The matching is based on the minimization of Eucledian distance `method='distance'`

, but it can also be also done in terms of spatial correlation `method='ACC'`

. However the computational efficiency is superior for the distance method.

```
WR_exp <- CST_RegimesAssign(data = ano_exp, ref_maps = WR_obs, method = 'distance', composite = TRUE, memb = TRUE)
```

`CST_RegimesAssign()`

provides a object of 's2dv_cube' class which lists several elements. The composites are stored in the $data element which in the case of `memb = TRUE`

corresponds to the mean composites for all member. `$pvalue`

, `$cluster`

and `$frequency`

are stored in element `$statistics. This elements contain similar information to that provided by the`

WeatherRegime() function. Further details about the output can be found in the package documentation.

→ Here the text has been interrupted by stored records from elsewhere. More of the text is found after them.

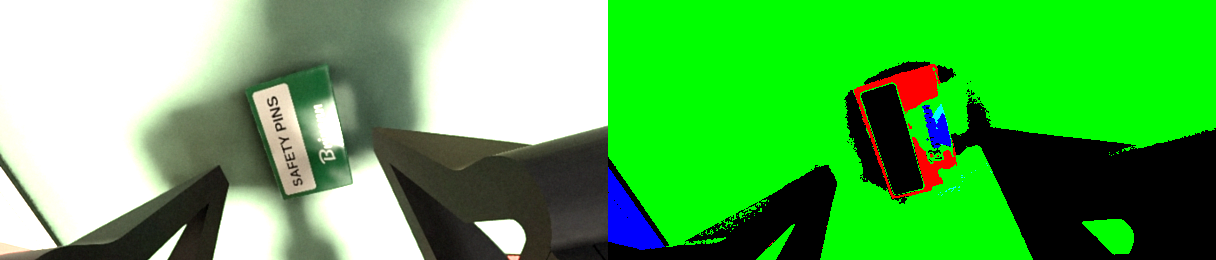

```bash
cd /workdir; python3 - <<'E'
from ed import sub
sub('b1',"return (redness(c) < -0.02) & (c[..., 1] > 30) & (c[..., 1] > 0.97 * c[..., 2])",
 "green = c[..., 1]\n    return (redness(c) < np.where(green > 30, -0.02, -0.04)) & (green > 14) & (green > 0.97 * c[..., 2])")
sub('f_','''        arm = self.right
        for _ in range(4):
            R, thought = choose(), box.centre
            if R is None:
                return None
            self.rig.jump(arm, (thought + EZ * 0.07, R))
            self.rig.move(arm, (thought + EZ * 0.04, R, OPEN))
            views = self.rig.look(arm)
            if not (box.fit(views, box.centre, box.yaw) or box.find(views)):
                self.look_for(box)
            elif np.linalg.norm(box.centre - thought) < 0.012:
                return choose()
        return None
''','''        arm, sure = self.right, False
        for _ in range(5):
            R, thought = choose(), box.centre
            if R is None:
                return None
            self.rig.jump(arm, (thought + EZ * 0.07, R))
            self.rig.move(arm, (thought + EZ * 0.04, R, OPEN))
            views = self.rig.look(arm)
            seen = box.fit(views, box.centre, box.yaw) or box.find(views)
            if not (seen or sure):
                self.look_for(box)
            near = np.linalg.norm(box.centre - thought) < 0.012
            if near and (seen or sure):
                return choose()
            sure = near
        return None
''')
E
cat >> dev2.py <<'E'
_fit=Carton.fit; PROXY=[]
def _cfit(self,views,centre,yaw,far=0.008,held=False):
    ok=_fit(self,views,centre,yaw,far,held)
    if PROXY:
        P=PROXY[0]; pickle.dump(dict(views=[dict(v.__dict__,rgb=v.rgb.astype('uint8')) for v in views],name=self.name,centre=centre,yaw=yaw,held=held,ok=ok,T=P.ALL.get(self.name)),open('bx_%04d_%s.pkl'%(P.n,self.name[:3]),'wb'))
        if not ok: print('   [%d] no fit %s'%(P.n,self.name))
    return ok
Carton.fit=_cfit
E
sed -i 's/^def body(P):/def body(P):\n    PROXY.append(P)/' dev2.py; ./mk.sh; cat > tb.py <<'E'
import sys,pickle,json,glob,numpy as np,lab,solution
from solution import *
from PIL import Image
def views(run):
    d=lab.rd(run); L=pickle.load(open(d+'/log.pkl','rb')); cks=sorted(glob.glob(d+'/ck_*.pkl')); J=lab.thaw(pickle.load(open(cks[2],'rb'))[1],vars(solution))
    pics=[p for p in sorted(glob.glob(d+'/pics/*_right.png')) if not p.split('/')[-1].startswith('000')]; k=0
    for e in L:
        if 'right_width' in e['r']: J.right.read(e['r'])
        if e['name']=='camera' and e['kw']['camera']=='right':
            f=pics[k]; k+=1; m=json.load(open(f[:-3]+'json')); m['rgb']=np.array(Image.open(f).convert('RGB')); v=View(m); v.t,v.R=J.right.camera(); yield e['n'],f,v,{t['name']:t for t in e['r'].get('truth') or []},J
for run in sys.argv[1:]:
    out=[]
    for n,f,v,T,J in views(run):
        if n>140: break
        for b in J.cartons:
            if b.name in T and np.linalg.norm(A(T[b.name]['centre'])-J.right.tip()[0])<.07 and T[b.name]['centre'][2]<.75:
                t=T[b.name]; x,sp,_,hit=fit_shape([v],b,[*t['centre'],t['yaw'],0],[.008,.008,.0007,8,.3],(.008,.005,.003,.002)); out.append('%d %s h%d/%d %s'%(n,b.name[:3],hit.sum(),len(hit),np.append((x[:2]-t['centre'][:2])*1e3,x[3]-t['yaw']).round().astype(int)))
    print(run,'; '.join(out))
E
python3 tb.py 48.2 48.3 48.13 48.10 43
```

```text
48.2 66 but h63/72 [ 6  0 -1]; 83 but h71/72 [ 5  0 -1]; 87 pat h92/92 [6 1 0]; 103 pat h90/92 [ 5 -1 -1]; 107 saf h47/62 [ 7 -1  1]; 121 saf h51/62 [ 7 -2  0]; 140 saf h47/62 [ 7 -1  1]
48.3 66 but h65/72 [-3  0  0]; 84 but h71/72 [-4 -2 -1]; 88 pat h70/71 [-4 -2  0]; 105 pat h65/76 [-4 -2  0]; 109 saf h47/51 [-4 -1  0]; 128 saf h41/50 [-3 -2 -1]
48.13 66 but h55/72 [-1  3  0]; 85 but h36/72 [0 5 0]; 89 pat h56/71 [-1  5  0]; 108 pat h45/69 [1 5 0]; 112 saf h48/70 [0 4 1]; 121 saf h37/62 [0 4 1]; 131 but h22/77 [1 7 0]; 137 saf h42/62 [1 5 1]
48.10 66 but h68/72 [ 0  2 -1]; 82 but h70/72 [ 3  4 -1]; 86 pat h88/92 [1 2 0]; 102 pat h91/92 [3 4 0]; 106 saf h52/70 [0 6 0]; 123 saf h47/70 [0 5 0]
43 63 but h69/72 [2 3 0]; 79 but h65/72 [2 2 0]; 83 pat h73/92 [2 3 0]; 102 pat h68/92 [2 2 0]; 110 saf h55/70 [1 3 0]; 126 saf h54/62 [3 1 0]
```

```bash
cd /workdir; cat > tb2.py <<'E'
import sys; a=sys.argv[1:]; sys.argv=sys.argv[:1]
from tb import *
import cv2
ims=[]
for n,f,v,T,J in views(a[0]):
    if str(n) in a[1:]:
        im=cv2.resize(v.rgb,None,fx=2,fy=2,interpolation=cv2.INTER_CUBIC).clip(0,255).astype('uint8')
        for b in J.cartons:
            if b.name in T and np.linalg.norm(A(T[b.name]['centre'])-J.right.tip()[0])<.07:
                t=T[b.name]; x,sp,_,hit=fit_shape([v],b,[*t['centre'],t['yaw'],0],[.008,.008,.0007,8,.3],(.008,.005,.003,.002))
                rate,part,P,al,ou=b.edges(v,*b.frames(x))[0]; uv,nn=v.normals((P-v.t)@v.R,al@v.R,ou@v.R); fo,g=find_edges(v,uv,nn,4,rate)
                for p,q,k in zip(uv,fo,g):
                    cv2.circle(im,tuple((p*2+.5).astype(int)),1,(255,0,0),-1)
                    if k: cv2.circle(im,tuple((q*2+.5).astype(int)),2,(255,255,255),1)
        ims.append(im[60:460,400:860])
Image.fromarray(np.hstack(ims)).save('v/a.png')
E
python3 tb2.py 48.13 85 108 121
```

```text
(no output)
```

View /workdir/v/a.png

The outputs of `RegimesAssign()`

have been represented to be compared with those obtained for the observational classification (step 5).

```
PlotLayout(PlotEquiMap, c(1, 2),lon = exp$coords$lon, lat = exp$coords$lat,
var = WR_exp$data/100,
titles = paste0(paste0('Cluster ',1:4), ' (',paste0('freq = ',
round(WR_exp$statistics$frequency,1),'%'),' )'),
filled.continents = FALSE,
axelab = FALSE, draw_separators = TRUE,
subsampleg = 1, brks = seq(-16, 16, by = 2),
bar_extra_labels = c(2, 0, 0, 0), fileout = './Figures/predicted_regimes.png')
```

Observed and predicted weather regimes are very similar although their frequencies are slightly different. Cluster 1 is the Atlantic Ridge and cluster 3 the Blocking pattern, while cluster 4 and 2 are the positive and negative phases of the NAO. This patterns can change depending on the period analyzed.